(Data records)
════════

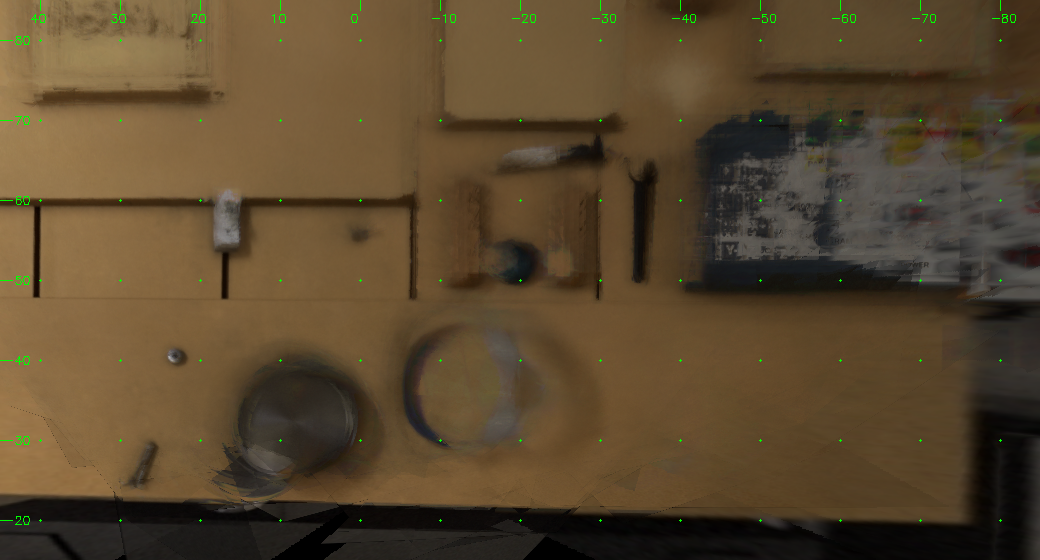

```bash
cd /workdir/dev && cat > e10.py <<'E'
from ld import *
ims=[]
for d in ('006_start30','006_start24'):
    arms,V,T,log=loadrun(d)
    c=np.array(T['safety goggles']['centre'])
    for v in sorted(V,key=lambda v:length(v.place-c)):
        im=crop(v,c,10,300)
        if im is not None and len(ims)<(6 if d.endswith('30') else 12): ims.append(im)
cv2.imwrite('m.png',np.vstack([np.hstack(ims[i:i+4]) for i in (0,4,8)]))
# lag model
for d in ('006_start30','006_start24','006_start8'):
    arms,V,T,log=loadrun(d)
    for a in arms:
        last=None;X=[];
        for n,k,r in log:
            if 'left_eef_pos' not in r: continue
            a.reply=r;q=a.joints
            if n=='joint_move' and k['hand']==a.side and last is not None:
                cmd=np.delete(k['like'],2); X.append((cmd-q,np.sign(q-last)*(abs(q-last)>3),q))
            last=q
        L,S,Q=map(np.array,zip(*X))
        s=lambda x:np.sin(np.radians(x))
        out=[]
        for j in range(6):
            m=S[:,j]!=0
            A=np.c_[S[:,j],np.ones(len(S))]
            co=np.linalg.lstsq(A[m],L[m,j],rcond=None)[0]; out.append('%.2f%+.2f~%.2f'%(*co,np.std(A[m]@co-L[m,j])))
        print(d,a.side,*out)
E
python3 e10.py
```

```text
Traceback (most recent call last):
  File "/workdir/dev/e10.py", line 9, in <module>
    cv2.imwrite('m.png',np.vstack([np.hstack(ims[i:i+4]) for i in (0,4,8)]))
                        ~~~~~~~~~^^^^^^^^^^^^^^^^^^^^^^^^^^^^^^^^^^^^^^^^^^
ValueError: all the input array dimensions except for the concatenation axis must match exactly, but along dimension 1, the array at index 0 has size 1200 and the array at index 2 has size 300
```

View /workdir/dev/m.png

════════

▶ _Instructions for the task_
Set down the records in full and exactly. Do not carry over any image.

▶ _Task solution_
```bash
cd /workdir/dev && cat > e10.py <<'E'
from ld import *
ims=[]
for d in ('006_start30','006_start24'):
    arms,V,T,log=loadrun(d)
    c=np.array(T['safety goggles']['centre'])
    for v in sorted(V,key=lambda v:length(v.place-c)):
        im=crop(v,c,10,300)
        if im is not None and len(ims)<(6 if d.endswith('30') else 12): ims.append(im)
cv2.imwrite('m.png',np.vstack([np.hstack(ims[i:i+4]) for i in (0,4,8)]))
# lag model
for d in ('006_start30','006_start24','006_start8'):
    arms,V,T,log=loadrun(d)
    for a in arms:
        last=None;X=[];
        for n,k,r in log:
            if 'left_eef_pos' not in r: continue
            a.reply=r;q=a.joints
            if n=='joint_move' and k['hand']==a.side and last is not None:
                cmd=np.delete(k['like'],2); X.append((cmd-q,np.sign(q-last)*(abs(q-last)>3),q))
            last=q
        L,S,Q=map(np.array,zip(*X))
        s=lambda x:np.sin(np.radians(x))
        out=[]
        for j in range(6):
            m=S[:,j]!=0
            A=np.c_[S[:,j],np.ones(len(S))]
            co=np.linalg.lstsq(A[m],L[m,j],rcond=None)[0]; out.append('%.2f%+.2f~%.2f'%(*co,np.std(A[m]@co-L[m,j])))
        print(d,a.side,*out)
E
python3 e10.py
```

```text
Traceback (most recent call last):
  File "/workdir/dev/e10.py", line 9, in <module>
    cv2.imwrite('m.png',np.vstack([np.hstack(ims[i:i+4]) for i in (0,4,8)]))
                        ~~~~~~~~~^^^^^^^^^^^^^^^^^^^^^^^^^^^^^^^^^^^^^^^^^^
ValueError: all the input array dimensions except for the concatenation axis must match exactly, but along dimension 1, the array at index 0 has size 1200 and the array at index 2 has size 300
```

View /workdir/dev/m.png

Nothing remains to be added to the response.